陈江水已不在,林市爬上床,模模糊糊的睡去。再醒来似已过日午,陈江水未曾回转,林市继续昏昏睡去,中间醒来几次,夜晚交替着天光,也不知究竟过了多久,陈江水是否曾经回来过。
再次醒来是被摇醒,林市睁开眼睛好一会,才辨认出是隔壁的阿清。
〃水。〃林市困难的说,也不知是否发出声音,〃给我水。〃
阿清以手触摸林市的额头,林市感到一双厚大、冷凉的手罩盖下来,十分舒坦中再次闭上眼睛,然后有人扶起她的身子,递近唇处一碗水,林市张口慢慢吸吮,分不出喝了多少,沉沉的又昏睡过去。

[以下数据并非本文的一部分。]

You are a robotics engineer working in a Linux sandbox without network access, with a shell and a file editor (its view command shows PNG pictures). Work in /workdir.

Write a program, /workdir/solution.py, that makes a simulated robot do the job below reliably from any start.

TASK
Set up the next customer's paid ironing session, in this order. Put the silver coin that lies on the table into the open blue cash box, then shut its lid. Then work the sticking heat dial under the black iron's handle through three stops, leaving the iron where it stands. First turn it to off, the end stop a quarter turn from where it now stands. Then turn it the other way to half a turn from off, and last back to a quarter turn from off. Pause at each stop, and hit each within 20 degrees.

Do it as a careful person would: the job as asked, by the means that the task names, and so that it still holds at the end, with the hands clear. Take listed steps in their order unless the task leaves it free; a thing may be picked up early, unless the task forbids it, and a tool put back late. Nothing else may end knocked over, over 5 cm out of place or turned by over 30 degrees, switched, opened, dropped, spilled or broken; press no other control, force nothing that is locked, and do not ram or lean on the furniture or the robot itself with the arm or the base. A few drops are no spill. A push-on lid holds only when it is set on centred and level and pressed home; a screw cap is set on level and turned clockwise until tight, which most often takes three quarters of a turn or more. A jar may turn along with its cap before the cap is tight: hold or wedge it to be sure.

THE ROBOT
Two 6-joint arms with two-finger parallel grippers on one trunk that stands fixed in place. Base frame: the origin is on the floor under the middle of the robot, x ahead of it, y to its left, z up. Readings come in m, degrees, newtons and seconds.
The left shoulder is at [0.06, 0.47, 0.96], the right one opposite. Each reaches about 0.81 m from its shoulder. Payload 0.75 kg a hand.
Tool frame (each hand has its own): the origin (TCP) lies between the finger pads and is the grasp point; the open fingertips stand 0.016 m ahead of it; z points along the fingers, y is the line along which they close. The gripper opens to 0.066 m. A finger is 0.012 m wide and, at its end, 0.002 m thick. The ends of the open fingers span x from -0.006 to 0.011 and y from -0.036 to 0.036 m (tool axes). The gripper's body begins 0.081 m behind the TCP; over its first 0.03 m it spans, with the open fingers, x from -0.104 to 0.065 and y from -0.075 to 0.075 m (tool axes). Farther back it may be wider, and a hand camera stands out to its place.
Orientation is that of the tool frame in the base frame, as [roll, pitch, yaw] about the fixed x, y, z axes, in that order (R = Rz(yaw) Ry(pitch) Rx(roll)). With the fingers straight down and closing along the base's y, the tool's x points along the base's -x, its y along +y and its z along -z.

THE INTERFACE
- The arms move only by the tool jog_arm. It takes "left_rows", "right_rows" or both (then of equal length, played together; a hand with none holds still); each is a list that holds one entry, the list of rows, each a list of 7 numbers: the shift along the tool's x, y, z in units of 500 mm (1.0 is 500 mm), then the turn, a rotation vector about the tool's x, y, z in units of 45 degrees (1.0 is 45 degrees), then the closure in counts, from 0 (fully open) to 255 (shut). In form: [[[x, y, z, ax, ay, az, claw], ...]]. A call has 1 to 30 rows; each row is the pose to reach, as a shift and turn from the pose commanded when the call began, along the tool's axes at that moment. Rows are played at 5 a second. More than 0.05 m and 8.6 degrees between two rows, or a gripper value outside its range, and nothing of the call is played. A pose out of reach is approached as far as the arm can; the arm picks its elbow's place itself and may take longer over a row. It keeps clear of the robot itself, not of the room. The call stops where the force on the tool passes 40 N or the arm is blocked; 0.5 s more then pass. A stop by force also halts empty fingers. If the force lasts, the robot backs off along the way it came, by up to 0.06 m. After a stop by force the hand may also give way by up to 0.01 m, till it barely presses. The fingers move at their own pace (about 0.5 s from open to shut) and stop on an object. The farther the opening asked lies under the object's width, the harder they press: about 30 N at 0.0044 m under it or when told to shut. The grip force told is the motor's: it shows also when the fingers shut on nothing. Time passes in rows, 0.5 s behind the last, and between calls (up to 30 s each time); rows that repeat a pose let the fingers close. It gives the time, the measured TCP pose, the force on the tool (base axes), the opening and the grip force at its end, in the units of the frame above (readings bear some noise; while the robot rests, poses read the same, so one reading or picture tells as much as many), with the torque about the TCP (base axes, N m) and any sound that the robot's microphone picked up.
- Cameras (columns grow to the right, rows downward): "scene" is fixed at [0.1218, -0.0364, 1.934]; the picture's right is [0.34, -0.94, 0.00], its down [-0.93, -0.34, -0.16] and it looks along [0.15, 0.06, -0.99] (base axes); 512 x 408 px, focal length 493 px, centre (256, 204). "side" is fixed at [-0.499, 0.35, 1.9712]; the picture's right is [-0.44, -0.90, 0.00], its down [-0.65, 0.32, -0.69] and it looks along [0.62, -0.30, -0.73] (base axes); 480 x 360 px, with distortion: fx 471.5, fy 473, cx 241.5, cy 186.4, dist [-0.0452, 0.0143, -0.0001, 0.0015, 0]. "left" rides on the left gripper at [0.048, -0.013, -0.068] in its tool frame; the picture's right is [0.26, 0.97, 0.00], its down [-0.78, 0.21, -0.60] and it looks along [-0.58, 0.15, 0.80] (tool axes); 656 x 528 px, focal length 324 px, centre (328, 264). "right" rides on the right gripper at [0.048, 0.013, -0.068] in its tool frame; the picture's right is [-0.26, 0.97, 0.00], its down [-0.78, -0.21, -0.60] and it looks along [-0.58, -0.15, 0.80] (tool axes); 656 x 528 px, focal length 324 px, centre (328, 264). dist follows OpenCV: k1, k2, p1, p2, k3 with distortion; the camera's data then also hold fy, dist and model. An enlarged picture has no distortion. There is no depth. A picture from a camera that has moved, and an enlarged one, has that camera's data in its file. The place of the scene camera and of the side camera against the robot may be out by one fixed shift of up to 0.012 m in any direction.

这才开始知觉到有梦。林市梦到阿母身穿红衣,下肢两腿分开处被以一条又粗又长的绳子紧紧一圈又一圈捆住,阿母的两手向她伸过来,不断的说:
〃阿市,我饿了,饿、饿了。。。。。。你去讨饭来吃。。。。。。。饿、饿了。〃
而林市发现自己不知如何全然无从动弹,随后是纷纷乱乱的片刻,接着阿母显然不愿再等待,将手插入自己的肚腹,掏出血肉淋漓的一团肠肚,狠命往嘴里塞,还一面叽叽吱吱的笑着说:
〃我没有东西吃,只有这一番蕃薯签。〃
林市挣扎着醒过来,知觉也大半回复,知晓自己只在做梦,但被魇着似的就是怎样使力也睁不开眼睛。直到感觉有人在摇动她,并呼喊她的名字:
〃林市,林市,你要回来,回来。。。。。。〃
林市醒过来,慢慢的才得睁开眼睛,看到阿清,手上端着一只碗就近唇边,林市本能的张开口,开始慢慢吞咽,到最后几口,才辨出有苦味,大概是药,林市模糊的想。
却突然有人一把将碗扫开,林市看到是陈江水,许是又喝了酒满脸油红,他一把抓住阿清的衣领,大声嚷道:
〃干,你要对我牵手怎样,干。〃
〃伊病了,全身都烧,我去找草药煮给伊吃。〃阿清沉笃的说。